= Alexandra Braun (legal scholar) =

Italian legal scholar

Alexandra Braun is an Italian legal scholar based at the University of Edinburgh, where she is Lord President Reid Professor of Law at Edinburgh Law School. She was previously Professor of Comparative Private Law at the University of Oxford.

== Biography ==
Braun graduated from the University of Genoa with a Bachelor of Arts degree and was subsequently awarded a Master of Law degree at the same place. She then completed a doctorate in comparative private law at the University of Trento.
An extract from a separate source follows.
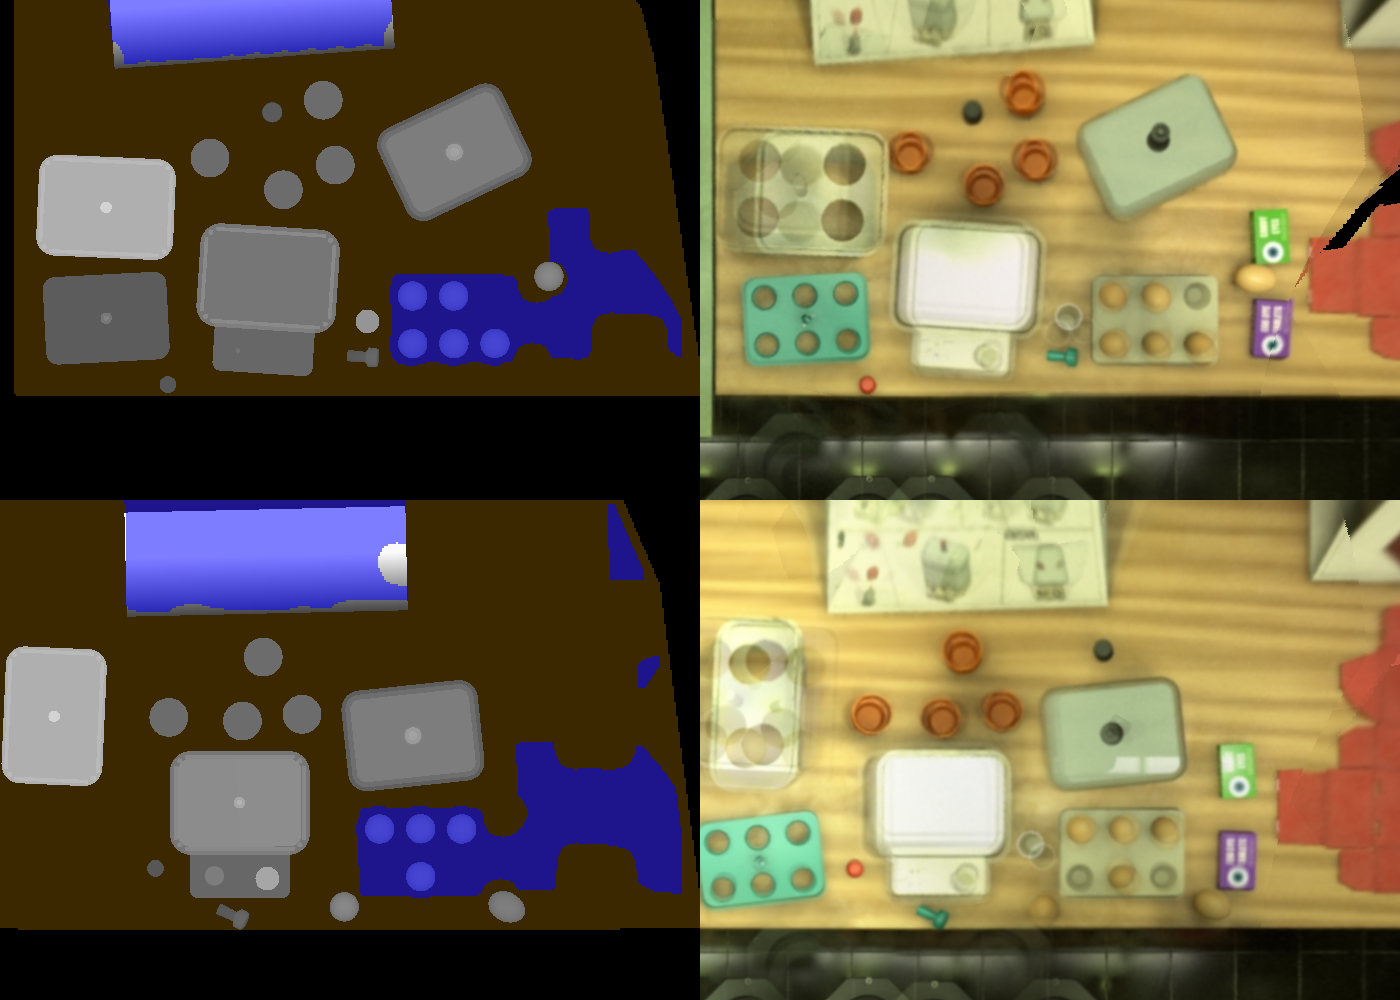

She was a supernumerary teaching fellow and Junior Research Fellow at St John's College, Oxford, before taking up a post in 2010 as Fellow at Lady Margaret Hall and a Research Fellow at the University of Oxford's Institute of European and Comparative Law, where she was the deputy director from 2014 to 2017. In 2016, the University of Oxford awarded her the title of Professor of Comparative Private Law. In August 2017, Braun became the Lord President Reid Professor of Law at Edinburgh Law School, University of Edinburgh).

== Works ==
Her published works include:

- (edited with A. Röthel), Passing Wealth on Death: Will-Substitutes in Comparative Perspective (Oxford: Hart Publishing, 2016).
- Giudici e Accademia nell'Esperienza Inglese (Mulino, 2006).
- (edited with M. Dogliotti), Il Trust nel Diritto delle Persone e della Famiglia (Milan: Giuffré, 2003).
- Dalla Disgrazia al Danno (Giuffre Editore Milano, 2002).